Evolution not revolution
What is this IT obsession with revolution? Revolution is destructive, counterproductive, the source of much pain. The destruction which evolutions wreak can set communities back by decades. Revolution is to be avoided at all costs. The intelligent and civilised way to move forward is evolution: building on the work of others, retaining value and knowledge, growing, changing incrementally.
I'm sick of hearing about how we should dump thirty years of ITSM wisdom. No we can't just ban SLAs. No we aren't in a new era of customer service. No we shouldn't abandon ITIL. No social media or personal computing don't nullify all the rules.
It is not just the ITSM community howling at the barricades; it is rife all across IT. Vendors and analysts have been playing this game for the quarter century I have been in this industry and we still continue to fall for it: the vendors convince people to throw away what they have and buy new stuff; and the analysts suckle at the teat of fear, uncertainty, and doubt.

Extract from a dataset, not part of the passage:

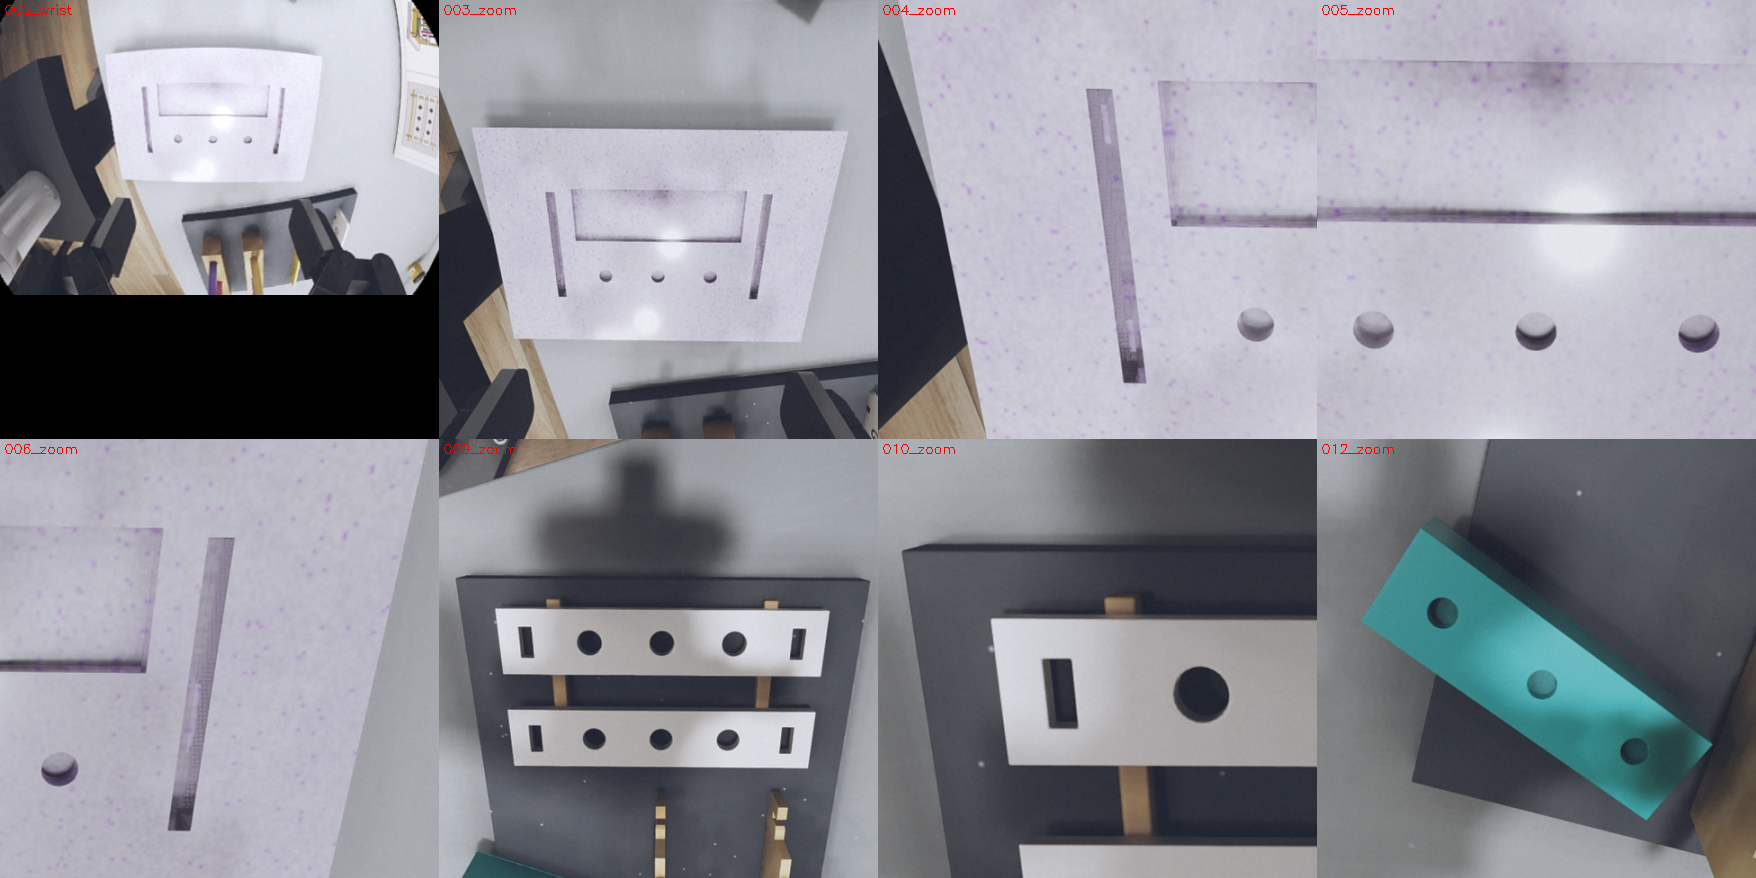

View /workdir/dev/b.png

And it is bullshit. If the PC was revolutionary why do we still have so many mainframes? If the internet was revolutionary why do we still have shops? These things are evolution not revolution. They add layers to our lives. Sure they displace some of what came before but not all. This is addition not replacement.
There are several factors at play here
- We are addicted to novelty: we have had so much extreme change in our industry that we have become habituated, hooked on the need for change Tweet this
- A related factor is our love of toys, anything shiny
- As IT people we love problems, we thrill to challenges, we revel in bad news
- I can't help thinking that some of our more sociopathic community members love revolution because they love to destroy the work of others
I think it is healthy to challenge - this blog proves that. I think it is unhealthy when false ideas become orthodoxy, and I see a few false ideas becoming embedded in IT
- ITSM is old crap that causes bad customer service
- Customer community is a new idea
- The users are going to support themselves
- The Crowd or Commons is wise, even in small communities
- Most customer service is done really badly
- Most people in service management or IT or business don't care about their fellow humans
The irony is that those driving these ideas do so because they want to destroy dogma and yet they are creating what I am going to call the New IT Age dogma. And it is just as hippy-dippy and devoid of rational thought or science as all of the New Age concepts.
The hippy analogy works for me. Reject orthodoxy, challenge authority (and wisdom), let it go, loosen up man, peace love dope and brown rice will change the world. Yeah right.
New Age thinking gave us teen pregnancy and alternative medicine and razor blades under pyramids. New IT Age thinking gave us the dotcom e-comm bubble and BYOD.
Rejecting any body of knowledge because human frailty results in failures of execution - whether it be ITSM, economics, or Islam - is just dumb. If you see further it is because you stand on the shoulders of giants, not kick them in the teeth.
There's no New IT Age. Now can we please stop burning down the library and torching cars and get back to improving what we do? For the sake of our customers.